Single by Stromae

from the album Cheese
- Released: 27 August 2010
- Recorded: 2010
- Genre: House; Eurodance;
- Length: 3:23
- Label: Universal France
- Songwriter: Stromae
- Producer: Mosaert

Stromae singles chronology
| "Bienvenue chez moi" (2010) | "Te Quiero" (2010) | "House'llelujah" (2010) |

= Te Quiero (Stromae song) =

"Te Quiero" (English: I Love You) is a 2010 song by Belgian singer Stromae, released on May 10, 2010, as a CD-promo-single and on June 7 it was released as the 5th promo-single for his first album, Cheese. The official release date as a single of the album was August 27. The song has charted in Belgium, the Czech Republic, Poland and in Switzerland.

==Music video==
The official music video of the song shows Stromae himself at a filming stage falling in love with his film partner. The video was styled by fashion designer and stylist Valentine Avoh.

===Unofficial music video===
On May 28, 2010, Stromae uploaded an unofficial music video of the song, in which he walks into a huge hall, goes to a microphone standing in the middle of it, singing the song and then leaving. This video is called "Stromae – "Te Quiero" ... ceci n'est pas un clip" (‘Te Quiero...this is not a music video’).

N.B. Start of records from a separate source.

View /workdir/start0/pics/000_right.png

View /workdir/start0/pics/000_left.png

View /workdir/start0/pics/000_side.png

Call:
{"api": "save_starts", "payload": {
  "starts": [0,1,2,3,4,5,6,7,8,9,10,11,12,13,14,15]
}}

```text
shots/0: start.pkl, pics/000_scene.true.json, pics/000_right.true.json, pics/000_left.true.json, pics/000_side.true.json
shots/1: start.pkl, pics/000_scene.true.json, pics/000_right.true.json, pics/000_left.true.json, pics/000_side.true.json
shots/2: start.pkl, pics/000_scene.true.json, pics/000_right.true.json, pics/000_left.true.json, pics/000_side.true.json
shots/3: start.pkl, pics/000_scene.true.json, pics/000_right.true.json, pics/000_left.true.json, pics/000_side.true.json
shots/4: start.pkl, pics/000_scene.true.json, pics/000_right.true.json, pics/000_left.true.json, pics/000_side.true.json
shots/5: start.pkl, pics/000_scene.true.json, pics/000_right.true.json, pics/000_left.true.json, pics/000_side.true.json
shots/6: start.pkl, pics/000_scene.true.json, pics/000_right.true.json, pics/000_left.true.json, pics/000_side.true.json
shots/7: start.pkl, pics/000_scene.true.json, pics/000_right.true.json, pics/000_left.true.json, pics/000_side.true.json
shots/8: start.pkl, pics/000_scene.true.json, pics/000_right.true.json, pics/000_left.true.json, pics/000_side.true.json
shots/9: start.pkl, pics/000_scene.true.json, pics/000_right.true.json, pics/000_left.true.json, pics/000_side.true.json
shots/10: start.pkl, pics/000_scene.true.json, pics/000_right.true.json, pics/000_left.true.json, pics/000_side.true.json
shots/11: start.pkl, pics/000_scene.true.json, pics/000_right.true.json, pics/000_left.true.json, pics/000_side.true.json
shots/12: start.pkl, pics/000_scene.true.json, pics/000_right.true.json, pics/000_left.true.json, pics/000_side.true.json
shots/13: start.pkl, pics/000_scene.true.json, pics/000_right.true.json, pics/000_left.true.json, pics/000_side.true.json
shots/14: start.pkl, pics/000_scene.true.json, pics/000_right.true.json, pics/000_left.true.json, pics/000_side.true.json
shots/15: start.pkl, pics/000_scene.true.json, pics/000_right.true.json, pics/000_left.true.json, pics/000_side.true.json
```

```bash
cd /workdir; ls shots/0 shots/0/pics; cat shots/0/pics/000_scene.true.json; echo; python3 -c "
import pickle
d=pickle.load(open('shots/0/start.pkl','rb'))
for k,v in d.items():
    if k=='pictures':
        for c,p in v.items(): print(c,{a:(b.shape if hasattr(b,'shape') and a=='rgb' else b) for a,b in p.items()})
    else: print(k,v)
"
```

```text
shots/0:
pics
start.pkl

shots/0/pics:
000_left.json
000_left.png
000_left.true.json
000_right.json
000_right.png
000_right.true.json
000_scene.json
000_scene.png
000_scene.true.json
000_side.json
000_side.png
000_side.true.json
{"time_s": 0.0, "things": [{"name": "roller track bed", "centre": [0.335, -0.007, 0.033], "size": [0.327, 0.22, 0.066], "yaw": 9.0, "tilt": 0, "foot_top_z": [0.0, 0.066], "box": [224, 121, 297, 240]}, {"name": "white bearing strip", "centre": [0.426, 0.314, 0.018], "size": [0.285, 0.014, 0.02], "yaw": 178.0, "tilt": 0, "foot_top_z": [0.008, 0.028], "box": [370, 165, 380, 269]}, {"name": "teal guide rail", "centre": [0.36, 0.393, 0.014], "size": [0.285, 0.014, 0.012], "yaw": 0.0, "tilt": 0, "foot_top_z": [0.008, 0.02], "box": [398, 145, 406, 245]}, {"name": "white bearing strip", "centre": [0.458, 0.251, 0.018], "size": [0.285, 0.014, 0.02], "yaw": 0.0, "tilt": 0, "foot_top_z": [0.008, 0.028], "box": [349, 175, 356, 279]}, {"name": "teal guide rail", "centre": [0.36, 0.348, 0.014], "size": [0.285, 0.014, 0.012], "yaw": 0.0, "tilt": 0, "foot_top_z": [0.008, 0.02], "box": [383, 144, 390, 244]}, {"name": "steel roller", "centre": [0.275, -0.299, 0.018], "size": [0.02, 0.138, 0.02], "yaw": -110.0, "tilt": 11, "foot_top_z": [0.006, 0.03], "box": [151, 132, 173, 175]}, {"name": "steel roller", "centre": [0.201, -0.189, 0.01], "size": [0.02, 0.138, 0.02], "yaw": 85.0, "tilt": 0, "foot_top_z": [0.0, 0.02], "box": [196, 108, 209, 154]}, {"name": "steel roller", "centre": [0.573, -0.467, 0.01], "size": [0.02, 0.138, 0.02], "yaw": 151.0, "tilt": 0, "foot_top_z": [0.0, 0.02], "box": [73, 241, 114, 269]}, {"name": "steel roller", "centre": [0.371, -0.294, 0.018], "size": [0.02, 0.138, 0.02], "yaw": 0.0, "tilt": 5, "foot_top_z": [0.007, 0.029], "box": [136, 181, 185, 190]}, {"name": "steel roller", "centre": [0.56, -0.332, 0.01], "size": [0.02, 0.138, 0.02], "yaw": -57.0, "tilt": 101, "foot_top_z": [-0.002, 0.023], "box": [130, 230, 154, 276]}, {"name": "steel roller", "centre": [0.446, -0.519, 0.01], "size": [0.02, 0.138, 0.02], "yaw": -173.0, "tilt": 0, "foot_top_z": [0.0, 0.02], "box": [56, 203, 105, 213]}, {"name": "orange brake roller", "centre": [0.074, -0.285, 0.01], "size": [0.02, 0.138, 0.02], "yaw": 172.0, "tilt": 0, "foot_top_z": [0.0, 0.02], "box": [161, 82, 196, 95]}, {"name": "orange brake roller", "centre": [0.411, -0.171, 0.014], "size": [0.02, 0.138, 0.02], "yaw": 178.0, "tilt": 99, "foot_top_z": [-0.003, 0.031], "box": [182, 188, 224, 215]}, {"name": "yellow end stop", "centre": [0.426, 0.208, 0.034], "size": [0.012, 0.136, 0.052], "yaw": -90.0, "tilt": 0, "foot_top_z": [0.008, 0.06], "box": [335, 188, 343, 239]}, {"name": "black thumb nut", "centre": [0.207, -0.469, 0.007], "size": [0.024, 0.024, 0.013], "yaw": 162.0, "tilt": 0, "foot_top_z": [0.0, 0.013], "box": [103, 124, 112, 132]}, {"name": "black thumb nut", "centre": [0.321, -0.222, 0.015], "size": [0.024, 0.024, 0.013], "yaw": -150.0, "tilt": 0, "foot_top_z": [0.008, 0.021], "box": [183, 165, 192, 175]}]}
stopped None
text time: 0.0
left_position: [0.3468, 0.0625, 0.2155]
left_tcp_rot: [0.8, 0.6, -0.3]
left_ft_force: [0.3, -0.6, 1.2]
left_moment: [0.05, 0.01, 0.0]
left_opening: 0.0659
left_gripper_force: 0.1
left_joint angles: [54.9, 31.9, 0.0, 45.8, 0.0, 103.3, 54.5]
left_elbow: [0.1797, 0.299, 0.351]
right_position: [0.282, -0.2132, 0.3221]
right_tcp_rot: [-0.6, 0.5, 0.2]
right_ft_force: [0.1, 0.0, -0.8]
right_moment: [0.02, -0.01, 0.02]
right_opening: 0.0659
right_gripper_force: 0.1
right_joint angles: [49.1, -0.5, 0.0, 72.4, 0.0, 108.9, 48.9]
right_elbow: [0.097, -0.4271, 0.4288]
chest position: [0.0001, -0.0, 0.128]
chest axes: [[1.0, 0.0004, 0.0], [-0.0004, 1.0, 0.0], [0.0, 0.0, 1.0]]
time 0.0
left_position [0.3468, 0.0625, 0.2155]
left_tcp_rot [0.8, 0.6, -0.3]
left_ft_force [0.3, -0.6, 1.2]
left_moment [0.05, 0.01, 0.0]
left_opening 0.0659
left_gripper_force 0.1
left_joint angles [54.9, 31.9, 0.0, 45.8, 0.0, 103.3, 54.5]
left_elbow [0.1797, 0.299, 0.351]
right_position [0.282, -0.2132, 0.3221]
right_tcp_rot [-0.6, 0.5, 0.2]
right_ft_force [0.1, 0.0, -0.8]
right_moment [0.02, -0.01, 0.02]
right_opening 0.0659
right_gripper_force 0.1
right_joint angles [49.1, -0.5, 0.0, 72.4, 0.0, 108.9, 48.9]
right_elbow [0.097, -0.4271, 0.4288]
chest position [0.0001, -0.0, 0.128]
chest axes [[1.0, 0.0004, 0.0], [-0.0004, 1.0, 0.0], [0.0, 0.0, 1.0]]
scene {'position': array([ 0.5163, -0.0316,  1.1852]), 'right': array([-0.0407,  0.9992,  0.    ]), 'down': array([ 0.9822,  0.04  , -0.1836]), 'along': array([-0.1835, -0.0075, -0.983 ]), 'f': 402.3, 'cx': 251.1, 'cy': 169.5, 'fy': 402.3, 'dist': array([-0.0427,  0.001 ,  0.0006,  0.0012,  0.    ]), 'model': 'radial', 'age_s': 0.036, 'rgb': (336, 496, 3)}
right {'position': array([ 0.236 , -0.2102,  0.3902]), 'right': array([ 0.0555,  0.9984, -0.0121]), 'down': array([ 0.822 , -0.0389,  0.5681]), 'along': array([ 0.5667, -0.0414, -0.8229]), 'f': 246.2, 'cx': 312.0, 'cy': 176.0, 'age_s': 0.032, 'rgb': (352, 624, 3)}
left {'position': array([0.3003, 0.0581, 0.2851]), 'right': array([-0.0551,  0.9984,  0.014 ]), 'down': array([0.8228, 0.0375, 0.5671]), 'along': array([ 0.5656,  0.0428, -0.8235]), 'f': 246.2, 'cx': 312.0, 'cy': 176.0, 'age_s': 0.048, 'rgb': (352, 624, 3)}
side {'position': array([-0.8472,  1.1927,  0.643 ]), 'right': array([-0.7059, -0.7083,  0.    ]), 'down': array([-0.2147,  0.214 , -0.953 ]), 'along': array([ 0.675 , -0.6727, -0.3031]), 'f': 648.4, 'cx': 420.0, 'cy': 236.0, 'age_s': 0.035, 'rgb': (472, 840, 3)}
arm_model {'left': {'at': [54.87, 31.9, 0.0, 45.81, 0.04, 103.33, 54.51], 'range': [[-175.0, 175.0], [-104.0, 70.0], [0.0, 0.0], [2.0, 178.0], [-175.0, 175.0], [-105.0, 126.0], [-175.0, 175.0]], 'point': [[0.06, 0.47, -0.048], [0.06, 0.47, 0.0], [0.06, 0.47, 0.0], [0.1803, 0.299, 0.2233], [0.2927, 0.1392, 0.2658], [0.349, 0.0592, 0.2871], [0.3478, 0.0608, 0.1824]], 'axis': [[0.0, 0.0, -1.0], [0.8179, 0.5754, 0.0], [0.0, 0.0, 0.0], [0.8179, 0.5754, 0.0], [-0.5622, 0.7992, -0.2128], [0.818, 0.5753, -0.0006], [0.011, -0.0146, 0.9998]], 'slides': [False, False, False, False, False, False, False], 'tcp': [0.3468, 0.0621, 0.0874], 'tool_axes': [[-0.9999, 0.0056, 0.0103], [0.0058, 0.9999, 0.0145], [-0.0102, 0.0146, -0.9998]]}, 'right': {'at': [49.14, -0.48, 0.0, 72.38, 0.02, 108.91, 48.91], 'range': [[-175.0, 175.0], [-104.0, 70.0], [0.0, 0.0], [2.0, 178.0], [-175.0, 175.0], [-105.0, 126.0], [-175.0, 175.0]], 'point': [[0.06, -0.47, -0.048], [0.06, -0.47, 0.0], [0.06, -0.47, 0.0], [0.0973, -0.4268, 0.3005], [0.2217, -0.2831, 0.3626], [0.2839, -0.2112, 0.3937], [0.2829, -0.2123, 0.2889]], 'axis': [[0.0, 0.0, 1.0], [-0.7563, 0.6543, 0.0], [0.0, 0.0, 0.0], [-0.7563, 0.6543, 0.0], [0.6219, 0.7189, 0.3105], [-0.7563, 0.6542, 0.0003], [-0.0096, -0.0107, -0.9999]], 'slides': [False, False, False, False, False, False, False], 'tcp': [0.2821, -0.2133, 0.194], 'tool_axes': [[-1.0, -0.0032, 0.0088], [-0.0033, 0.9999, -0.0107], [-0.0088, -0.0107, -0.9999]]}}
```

In the video, Stromae emulates the gestures and impassioned style of Jacques Brel. The lyrics reference Brel as well: "Je voudrais être son ombre/ Mais je la déteste" ("I wanted to be her shadow/ But I hate her") echoes "Laisse-moi devenir/ L'ombre de ton ombre" ("Let me become/ The shadow of your shadow") in Brel's "Ne Me Quitte Pas".

==Track listings==
1. "Te Quiero" (3:23)
2. "Te Quiero (Paul Kalkbrenner Remix)" (7:06)

==Personnel==
Lead vocals
- Stromae
Management
- Dimitri Borrey
Mastered By
- Pieter Wagter "Equus"
Production
- Mosaert – producer
- Lion Hell Capouillez – mixing
- Vince Lattuca – mixing
- Dati Bendo – Artwork
- Guillaume Mortier – Artwork
- Luc Junior Tam – Artwork
- Romain Biharz – Artwork
- Dati Bendo – photography

==Chart performance==

===Weekly charts===

2010 weekly chart performance for "Te Quiero"
| Chart (2010) | Peak position |
|---|---|
| Belgium (Ultratop 50 Flanders) | 17 |
| Belgium (Ultratop 50 Wallonia) | 4 |
| Czech Republic Airplay (ČNS IFPI) | 90 |
| Netherlands (Single Top 100) | 70 |
| Poland Dance (ZPAV) | 32 |
| Switzerland (Schweizer Hitparade) | 62 |

2011 weekly chart performance for "Te Quiero"
| Chart (2011) | Peak position |
|---|---|
| Netherlands (Single Top 100) | 72 |

2013 weekly chart performance for "Te Quiero"
| Chart (2013) | Peak position |
|---|---|
| France (SNEP) | 153 |

2015 weekly chart performance for "Te Quiero"
| Chart (2015) | Peak position |
|---|---|
| France (SNEP) | 158 |

===Year-end charts===

| Chart (2010) | Position |
|---|---|
| Belgium (Ultratop Flanders) | 93 |
| Belgium (Ultratop Wallonia) | 33 |

==Certifications==

| Region | Certification | Certified units/sales |
| Belgium (BRMA) | Gold | 10,000^{*} |
| France (SNEP) | Gold | 100,000^{‡} |
^{*} Sales figures based on certification alone.